В области крестца, выступающих в тазовых костях, и вдоль позвоночника, образовались болезненные пролежни. Мама периодически поворачивает на бок, обрабатывает их раствором фурацилина и смазывает той же пастой «Лассара», кожу спины протирает камфорным спиртом, а я пеленкой придерживаю свои внутренности – боюсь вывалятся.
В таких хлопотах день проходит незаметно.
Время к обеду. В палату входит заведующий отделением Иван Никифорович. Посмотрев на меня, обращается к маме:
- Вот что, мамаша. Мы переводим Сашу во второе хирургическое отделение.
Удивленная мама встает со стула ему навстречу.
- А как же операция?
- Не волнуйтесь! Придет время, Саша окрепнет и Иван Ильич его прооперирует. Наше отделение – это «чистая» хирургия. Во втором, лежат больные с заболеваниями, которым не требуется срочная хирургическая помощь.
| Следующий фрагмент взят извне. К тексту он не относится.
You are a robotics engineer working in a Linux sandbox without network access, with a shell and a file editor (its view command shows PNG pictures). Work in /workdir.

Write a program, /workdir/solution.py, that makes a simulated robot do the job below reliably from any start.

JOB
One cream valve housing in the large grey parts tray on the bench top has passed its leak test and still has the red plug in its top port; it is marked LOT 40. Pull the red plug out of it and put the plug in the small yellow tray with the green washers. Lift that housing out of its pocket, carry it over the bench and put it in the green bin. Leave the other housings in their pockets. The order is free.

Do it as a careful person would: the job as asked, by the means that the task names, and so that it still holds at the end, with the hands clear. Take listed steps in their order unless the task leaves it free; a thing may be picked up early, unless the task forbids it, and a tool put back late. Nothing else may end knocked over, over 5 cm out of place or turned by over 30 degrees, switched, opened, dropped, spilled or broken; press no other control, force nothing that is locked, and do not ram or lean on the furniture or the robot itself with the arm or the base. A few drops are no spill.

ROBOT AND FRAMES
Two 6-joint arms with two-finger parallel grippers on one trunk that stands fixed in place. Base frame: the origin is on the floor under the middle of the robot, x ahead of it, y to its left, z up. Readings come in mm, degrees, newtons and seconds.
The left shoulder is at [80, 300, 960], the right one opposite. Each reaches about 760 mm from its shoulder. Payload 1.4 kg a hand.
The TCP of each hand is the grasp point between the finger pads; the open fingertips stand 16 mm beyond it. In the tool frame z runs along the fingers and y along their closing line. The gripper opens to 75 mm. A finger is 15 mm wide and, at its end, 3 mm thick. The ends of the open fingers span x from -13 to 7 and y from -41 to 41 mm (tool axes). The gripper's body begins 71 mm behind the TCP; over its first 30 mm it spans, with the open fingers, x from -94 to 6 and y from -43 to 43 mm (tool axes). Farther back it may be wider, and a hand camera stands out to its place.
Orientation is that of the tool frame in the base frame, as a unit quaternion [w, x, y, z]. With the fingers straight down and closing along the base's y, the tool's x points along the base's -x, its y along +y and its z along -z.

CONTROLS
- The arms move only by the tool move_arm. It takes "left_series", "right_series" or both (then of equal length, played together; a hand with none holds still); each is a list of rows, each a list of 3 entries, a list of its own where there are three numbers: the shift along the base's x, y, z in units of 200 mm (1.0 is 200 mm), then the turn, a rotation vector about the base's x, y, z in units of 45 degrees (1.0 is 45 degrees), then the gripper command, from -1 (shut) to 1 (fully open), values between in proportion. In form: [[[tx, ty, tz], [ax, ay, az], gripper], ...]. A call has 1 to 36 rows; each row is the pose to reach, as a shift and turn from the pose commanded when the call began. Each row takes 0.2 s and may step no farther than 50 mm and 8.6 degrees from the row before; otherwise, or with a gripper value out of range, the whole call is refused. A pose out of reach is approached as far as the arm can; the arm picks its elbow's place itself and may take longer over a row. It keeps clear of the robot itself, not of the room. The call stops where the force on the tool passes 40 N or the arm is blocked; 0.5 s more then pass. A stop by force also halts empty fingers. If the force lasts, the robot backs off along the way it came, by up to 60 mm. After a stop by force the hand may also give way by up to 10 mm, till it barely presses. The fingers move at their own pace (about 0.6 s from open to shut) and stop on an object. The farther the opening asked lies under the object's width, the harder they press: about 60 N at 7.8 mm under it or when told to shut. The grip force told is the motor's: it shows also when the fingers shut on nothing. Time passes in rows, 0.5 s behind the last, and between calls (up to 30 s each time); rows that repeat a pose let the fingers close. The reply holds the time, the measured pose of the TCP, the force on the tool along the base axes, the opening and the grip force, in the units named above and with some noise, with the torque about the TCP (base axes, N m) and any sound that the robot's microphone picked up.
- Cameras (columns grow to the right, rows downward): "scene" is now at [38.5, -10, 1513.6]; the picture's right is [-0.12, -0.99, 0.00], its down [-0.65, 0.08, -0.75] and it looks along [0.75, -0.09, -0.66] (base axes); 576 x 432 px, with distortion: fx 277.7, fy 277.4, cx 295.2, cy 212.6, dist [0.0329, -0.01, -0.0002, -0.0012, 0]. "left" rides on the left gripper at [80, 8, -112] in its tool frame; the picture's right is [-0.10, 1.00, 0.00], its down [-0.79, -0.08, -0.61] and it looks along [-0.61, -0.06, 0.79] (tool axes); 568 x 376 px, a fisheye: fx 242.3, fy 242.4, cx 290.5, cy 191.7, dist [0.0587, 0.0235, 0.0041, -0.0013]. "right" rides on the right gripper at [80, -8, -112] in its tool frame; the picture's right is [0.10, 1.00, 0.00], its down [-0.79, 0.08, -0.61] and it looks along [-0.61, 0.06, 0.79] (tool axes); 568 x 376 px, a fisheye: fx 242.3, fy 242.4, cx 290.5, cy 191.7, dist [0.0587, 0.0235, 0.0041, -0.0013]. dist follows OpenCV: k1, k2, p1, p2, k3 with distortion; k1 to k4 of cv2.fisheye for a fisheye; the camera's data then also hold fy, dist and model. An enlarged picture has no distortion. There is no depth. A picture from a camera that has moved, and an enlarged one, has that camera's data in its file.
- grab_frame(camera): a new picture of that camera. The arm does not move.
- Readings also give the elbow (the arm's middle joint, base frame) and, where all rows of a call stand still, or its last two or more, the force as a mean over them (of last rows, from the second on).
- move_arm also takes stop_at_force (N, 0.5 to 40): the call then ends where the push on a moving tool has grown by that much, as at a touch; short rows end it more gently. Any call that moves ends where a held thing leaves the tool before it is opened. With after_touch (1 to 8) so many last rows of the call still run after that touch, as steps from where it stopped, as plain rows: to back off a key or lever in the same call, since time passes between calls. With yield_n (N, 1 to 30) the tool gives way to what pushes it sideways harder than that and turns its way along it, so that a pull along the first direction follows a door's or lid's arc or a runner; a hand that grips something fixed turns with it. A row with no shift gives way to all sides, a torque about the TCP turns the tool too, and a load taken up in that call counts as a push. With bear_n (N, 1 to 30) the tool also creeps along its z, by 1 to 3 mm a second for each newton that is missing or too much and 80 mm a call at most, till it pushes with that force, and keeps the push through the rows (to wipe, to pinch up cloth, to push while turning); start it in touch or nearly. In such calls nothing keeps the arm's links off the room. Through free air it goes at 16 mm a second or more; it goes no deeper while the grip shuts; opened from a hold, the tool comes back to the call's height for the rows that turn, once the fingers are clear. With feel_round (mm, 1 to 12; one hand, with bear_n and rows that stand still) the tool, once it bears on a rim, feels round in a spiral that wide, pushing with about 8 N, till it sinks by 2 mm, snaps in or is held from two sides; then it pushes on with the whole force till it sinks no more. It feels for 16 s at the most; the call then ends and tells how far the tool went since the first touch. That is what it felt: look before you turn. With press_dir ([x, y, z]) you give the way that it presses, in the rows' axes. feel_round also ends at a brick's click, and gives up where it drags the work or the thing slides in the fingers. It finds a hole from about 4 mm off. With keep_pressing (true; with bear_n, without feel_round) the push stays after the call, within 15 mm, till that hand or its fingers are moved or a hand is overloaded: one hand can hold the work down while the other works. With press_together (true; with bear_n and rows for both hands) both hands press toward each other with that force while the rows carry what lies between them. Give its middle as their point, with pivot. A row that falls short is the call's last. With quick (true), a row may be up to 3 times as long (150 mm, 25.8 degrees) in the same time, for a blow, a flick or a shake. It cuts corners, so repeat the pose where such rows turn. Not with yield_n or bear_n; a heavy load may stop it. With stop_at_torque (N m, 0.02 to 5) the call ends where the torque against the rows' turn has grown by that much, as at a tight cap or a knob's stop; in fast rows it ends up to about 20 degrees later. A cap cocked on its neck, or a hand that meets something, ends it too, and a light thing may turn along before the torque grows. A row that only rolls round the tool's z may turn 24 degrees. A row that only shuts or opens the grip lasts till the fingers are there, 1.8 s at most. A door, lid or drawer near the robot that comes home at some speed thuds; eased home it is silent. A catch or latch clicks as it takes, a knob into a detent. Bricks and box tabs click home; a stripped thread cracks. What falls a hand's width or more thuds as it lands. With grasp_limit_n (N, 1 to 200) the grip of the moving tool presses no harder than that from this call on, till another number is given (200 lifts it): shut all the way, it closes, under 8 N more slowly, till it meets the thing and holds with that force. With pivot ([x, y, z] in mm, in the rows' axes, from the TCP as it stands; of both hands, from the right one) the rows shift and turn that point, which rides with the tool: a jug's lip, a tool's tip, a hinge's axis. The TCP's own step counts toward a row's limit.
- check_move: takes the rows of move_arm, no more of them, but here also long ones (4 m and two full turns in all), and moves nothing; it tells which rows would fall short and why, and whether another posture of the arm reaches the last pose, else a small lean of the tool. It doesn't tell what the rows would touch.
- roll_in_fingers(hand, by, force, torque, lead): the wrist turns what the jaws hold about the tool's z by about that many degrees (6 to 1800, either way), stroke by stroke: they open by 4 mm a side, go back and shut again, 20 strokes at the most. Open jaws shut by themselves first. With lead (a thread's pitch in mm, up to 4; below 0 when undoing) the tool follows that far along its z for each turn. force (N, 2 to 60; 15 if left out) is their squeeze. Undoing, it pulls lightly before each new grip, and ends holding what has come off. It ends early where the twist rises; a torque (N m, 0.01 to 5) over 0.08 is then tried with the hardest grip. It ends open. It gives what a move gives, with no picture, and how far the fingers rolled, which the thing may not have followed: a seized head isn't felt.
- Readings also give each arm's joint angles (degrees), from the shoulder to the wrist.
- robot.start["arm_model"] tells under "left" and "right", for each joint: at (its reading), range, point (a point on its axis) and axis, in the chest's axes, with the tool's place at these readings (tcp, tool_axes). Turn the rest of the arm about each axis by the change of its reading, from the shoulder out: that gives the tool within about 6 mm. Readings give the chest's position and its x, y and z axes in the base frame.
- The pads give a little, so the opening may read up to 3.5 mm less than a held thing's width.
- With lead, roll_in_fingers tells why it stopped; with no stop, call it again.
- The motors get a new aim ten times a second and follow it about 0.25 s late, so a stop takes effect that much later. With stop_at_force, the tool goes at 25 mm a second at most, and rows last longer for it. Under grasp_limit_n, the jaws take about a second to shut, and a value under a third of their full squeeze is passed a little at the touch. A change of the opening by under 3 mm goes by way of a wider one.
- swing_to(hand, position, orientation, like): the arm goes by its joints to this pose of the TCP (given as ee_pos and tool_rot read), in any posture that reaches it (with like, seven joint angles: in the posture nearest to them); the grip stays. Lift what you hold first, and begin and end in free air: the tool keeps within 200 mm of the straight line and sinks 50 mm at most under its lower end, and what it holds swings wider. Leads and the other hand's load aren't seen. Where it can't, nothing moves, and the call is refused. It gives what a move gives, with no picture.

Мы вас и так держали у себя более двух месяцев. Больше не можем, извините! - врач вышел из палаты.
Долгое гнетущее молчание, прерывает мама
- Будем обживать новое место.
Возмущаюсь:
- Давно бы прооперировали и выписали из больницы, а им вздумалось переводить!
Она собирает вещи - готовится к переезду.
- Сколько с тобой терпели, сынок, столько не осталось.
В другом отделении, может, быстрее на поправку пойдешь. Окрепнешь, наберешься сил и Иван Ильич зашьет твой живот.
- Скорее бы!
В палату въезжает каталка…
Второе хирургическое отделение также на втором этаже, но в другом крыле здания. В новой палате резкий запах гноя и семеро больных, из них двое - мои ровесники. Свободная кровать от двери справа. Напротив лежит парень с загипсованной ногой, рядом с ним белокурая лет сорока женщина. Он стонет и просит ее:
- Сходи к медсестре. Пусть сделает укол. Очень болит!
- Только что ходила. Она сказала, нельзя так часто принимать обезболивающее – привыкнешь. Потерпи, медсестра придет через пол часа.
Мама укладывает в тумбочку принесенные с собой личные вещи и перевязочный материал, но не выдерживает и спрашивает:
- Скажите, что с мальчиком?
Женщина живо отзывается:
- Нога у Вити очень болит. Еще в сентябре, перевернувшись на мотоцикле, сломал ногу. В рану на месте перелома попала грязь и кость воспалилась. В двух местах ногу прооперировали – удалили гниющие осколки. Сейчас в другом месте опухла нога, видимо снова будут вскрывать гнойник. Ничем помочь ему не могу.
Мама сочувствует.
- Жалко мальчика, очень жалобно стонет.
Подошла медсестра со шприцем в руке. После укола Витя притих и в палате воцарилась тишина.
От кровати, стоявшей возле ближайшего окна, припрыгал на одном костыле ко мне второй ровесник. Упирается он на костыль и правую ногу в кожаном ботинке, а левая, в шерстяном носке, не достаёт до пола сантиметров пятнадцать. Общая полнота, округлые плечи и мягкие черты лица делают его похожим на девушку.